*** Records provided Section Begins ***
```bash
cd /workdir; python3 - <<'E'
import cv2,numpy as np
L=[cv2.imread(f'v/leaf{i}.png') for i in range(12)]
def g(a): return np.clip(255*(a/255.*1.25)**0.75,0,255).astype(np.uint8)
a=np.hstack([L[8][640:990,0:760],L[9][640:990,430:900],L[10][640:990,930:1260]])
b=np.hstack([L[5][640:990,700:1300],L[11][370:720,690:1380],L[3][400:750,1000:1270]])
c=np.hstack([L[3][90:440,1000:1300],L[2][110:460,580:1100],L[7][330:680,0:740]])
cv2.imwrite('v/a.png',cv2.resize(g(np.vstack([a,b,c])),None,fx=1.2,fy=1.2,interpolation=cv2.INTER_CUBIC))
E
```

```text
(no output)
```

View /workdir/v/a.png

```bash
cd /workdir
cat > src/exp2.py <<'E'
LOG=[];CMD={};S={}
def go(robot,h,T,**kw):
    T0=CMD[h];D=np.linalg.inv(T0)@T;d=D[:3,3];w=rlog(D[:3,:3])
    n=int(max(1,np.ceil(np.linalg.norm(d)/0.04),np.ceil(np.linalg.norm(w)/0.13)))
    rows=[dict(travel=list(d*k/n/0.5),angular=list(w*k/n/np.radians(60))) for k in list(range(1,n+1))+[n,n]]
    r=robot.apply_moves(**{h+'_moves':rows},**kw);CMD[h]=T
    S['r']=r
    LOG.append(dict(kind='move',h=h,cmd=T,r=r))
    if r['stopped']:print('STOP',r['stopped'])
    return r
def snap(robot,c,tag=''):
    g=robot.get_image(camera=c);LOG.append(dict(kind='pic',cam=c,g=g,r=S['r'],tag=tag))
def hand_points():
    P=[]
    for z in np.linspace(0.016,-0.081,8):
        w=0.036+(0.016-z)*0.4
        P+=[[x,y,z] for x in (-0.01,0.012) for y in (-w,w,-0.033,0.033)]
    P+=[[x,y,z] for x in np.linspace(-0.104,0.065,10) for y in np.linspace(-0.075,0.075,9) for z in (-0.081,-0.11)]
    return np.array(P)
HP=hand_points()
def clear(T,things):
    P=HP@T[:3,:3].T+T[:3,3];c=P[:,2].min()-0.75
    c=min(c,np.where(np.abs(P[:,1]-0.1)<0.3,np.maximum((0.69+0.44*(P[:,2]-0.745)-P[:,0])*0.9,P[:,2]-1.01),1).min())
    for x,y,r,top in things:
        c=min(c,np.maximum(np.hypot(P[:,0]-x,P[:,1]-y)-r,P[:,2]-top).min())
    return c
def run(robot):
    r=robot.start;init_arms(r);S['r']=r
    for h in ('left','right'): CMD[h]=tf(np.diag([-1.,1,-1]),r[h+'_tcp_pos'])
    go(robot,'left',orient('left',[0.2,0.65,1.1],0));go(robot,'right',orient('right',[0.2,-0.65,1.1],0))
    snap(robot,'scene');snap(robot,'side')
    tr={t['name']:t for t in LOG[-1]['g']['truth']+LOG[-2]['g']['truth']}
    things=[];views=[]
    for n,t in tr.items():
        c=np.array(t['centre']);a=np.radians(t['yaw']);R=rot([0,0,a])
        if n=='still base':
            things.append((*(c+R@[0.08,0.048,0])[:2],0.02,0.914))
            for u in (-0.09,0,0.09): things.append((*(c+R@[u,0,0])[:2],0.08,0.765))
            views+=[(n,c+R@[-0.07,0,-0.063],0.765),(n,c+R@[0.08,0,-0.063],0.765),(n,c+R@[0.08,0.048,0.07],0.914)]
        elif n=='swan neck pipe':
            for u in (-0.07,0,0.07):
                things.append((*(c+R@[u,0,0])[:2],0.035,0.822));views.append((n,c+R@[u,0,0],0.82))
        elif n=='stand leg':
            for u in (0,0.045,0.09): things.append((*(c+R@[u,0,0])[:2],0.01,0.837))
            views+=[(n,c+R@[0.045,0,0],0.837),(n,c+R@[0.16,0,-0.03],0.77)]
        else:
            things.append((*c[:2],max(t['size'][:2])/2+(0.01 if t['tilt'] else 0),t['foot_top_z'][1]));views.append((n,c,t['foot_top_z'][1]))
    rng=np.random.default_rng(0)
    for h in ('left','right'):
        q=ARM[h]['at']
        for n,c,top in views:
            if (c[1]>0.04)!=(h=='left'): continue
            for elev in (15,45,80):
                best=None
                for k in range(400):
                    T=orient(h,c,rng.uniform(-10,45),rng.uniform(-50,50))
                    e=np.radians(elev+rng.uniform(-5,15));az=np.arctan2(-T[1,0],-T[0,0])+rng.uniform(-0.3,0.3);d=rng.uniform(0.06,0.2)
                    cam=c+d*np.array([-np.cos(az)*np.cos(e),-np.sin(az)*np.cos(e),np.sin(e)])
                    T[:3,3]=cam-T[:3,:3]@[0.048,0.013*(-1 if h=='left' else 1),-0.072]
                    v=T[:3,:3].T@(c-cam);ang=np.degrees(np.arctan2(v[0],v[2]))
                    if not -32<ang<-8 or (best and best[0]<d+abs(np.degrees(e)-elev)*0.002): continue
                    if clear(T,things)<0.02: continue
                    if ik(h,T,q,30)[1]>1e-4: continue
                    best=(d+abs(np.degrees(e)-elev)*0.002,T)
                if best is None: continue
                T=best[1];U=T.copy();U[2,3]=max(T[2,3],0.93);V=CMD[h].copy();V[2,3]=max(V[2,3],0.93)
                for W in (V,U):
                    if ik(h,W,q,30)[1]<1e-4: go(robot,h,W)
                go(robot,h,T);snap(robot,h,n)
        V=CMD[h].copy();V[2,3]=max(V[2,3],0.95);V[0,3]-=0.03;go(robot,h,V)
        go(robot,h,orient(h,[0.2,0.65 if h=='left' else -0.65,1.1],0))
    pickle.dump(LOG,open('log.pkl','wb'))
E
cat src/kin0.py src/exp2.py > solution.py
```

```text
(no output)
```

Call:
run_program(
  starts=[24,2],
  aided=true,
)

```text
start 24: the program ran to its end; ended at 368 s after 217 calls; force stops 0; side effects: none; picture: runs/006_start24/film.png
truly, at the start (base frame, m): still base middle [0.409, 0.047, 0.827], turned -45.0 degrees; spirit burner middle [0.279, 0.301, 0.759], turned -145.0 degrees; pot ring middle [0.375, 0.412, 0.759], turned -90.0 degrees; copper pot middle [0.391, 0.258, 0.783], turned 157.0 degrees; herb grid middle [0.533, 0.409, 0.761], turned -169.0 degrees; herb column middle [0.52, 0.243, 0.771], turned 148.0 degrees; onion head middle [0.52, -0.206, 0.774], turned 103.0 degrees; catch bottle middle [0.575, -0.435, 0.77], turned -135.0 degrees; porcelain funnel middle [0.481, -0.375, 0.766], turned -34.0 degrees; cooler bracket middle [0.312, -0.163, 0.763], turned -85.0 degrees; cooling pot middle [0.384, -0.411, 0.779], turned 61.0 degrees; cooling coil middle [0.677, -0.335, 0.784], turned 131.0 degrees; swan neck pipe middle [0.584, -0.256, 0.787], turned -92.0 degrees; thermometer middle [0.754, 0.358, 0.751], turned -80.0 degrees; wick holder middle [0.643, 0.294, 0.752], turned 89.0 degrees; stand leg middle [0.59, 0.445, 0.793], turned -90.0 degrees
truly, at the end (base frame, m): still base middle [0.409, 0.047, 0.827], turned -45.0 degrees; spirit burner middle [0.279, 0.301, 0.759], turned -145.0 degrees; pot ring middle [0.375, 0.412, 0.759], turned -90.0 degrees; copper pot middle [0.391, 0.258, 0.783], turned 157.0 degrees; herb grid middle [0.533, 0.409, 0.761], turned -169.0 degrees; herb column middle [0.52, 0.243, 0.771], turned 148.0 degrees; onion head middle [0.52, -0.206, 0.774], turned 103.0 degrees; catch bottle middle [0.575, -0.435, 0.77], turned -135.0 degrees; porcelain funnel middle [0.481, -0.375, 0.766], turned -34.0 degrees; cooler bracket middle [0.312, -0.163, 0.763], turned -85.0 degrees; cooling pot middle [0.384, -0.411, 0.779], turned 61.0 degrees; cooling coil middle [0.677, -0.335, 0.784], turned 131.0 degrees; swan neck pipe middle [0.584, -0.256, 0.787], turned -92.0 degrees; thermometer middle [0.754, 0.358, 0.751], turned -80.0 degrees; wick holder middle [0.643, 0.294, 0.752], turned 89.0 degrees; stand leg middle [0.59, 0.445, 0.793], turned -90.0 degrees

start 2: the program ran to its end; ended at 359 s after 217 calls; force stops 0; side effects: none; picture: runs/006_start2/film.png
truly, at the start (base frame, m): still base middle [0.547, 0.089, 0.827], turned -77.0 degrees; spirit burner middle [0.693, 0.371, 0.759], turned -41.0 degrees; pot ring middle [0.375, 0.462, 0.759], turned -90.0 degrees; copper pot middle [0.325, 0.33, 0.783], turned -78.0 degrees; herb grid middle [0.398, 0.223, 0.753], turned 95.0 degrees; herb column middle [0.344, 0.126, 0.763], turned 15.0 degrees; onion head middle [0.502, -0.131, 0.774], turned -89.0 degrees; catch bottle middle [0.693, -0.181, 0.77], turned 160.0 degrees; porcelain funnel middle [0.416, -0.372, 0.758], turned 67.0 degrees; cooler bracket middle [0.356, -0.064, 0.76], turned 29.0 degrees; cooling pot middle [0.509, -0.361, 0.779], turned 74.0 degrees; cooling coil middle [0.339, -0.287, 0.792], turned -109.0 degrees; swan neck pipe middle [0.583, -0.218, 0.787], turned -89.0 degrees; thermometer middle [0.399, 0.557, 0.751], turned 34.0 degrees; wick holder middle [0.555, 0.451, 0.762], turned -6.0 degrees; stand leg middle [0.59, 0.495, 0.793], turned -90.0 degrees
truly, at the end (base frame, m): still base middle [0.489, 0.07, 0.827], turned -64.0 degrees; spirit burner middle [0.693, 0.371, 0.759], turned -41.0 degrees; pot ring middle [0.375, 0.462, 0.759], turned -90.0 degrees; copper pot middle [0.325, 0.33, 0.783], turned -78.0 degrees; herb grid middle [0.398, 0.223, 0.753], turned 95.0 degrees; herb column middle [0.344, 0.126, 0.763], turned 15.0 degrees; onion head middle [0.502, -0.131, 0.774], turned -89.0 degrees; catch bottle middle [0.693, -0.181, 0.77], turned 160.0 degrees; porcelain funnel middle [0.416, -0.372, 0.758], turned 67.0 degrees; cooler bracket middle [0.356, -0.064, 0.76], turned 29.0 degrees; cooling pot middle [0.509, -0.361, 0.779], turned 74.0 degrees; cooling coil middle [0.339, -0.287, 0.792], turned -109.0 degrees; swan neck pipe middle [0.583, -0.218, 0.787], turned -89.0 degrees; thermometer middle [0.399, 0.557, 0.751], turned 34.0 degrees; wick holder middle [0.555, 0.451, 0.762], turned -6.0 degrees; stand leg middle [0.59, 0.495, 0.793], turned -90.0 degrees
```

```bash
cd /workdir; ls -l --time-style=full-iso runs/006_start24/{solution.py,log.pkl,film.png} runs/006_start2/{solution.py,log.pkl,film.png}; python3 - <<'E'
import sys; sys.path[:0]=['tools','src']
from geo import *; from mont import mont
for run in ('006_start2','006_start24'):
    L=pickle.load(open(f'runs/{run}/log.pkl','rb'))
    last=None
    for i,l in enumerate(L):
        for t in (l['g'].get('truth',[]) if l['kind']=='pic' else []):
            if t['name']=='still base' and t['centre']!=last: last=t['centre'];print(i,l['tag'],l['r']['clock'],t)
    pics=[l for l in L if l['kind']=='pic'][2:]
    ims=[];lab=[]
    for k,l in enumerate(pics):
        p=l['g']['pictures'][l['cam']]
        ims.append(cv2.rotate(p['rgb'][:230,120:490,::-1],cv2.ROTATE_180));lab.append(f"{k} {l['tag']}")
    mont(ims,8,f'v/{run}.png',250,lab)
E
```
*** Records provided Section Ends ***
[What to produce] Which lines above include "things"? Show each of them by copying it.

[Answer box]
def clear(T,things):
    for x,y,r,top in things:
    things=[];views=[]
            things.append((*(c+R@[0.08,0.048,0])[:2],0.02,0.914))
            for u in (-0.09,0,0.09): things.append((*(c+R@[u,0,0])[:2],0.08,0.765))
                things.append((*(c+R@[u,0,0])[:2],0.035,0.822));views.append((n,c+R@[u,0,0],0.82))
            for u in (0,0.045,0.09): things.append((*(c+R@[u,0,0])[:2],0.01,0.837))
            things.append((*c[:2],max(t['size'][:2])/2+(0.01 if t['tilt'] else 0),t['foot_top_z'][1]));views.append((n,c,t['foot_top_z'][1]))
                    if clear(T,things)<0.02: continue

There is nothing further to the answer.